Guests included the food and wine columnist Baroness Sheri De Borchgrave and the real estate mogul and former Solomon R. Guggenheim Foundation board member Janna Bullock—who was briefly a Moscow art scene fixture nearly two decades ago when she was married to a local government official. Ukrainian model Alina Baikova, who has appeared in a “Fuck You Putin” shirt at New York Fashion Week and the Cannes Film Festival, wore an outfit featuring Ukraine’s yellow and blue colours.

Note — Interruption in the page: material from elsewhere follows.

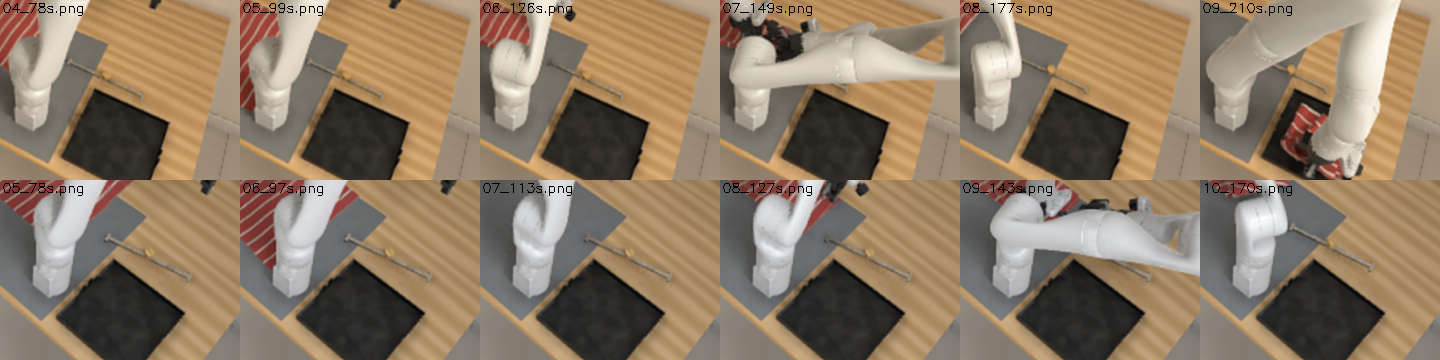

The Ukrainian flag and “Stand With Ukraine” pins were strategically placed on her see-through yellow blouse.
In a poolside speech, Julia Haart, star of the Netflix series My Unorthodox Life, announced that she had purchased Dasha Kandinsky’s Blossom #6, for $12,000. Haart, who was born in Moscow and brought to the US as a child, described delivering ambulances to the besieged city of Bakhmut in eastern Ukraine. “The fight that is happening in Ukraine today is a battle for freedom, and it is our duty to stand with them,” she said.
Marta Fedoriw, who combats Russia’s child kidnappings as chair of the Ukrainian National Women’s League of America’s “Return Ukraine’s Children” programme, told The Art Newspaper that “the abduction of Ukraine’s children and theft of its art are both part of the same campaign to destroy Ukrainian cultural identity”. She and other attendees said that events like the gala are needed to raise awareness and fight donor fatigue.
The only exhibiting artist who could attend was Julia Isabel, who left Ukraine after Russia annexed Crimea in 2014 and now lives in Connecticut. Her son, who went to visit Ukraine just before Russia invaded, cannot leave because he is of war mobilisation age (18 to 60).
“The war in Ukraine has affected everyone in some way,” Isabel said, standing near her self-portrait, She and Her Shadows (priced at $8,000), which she said illustrates her understanding that there is “no time to die” because there is “a lot to do still”.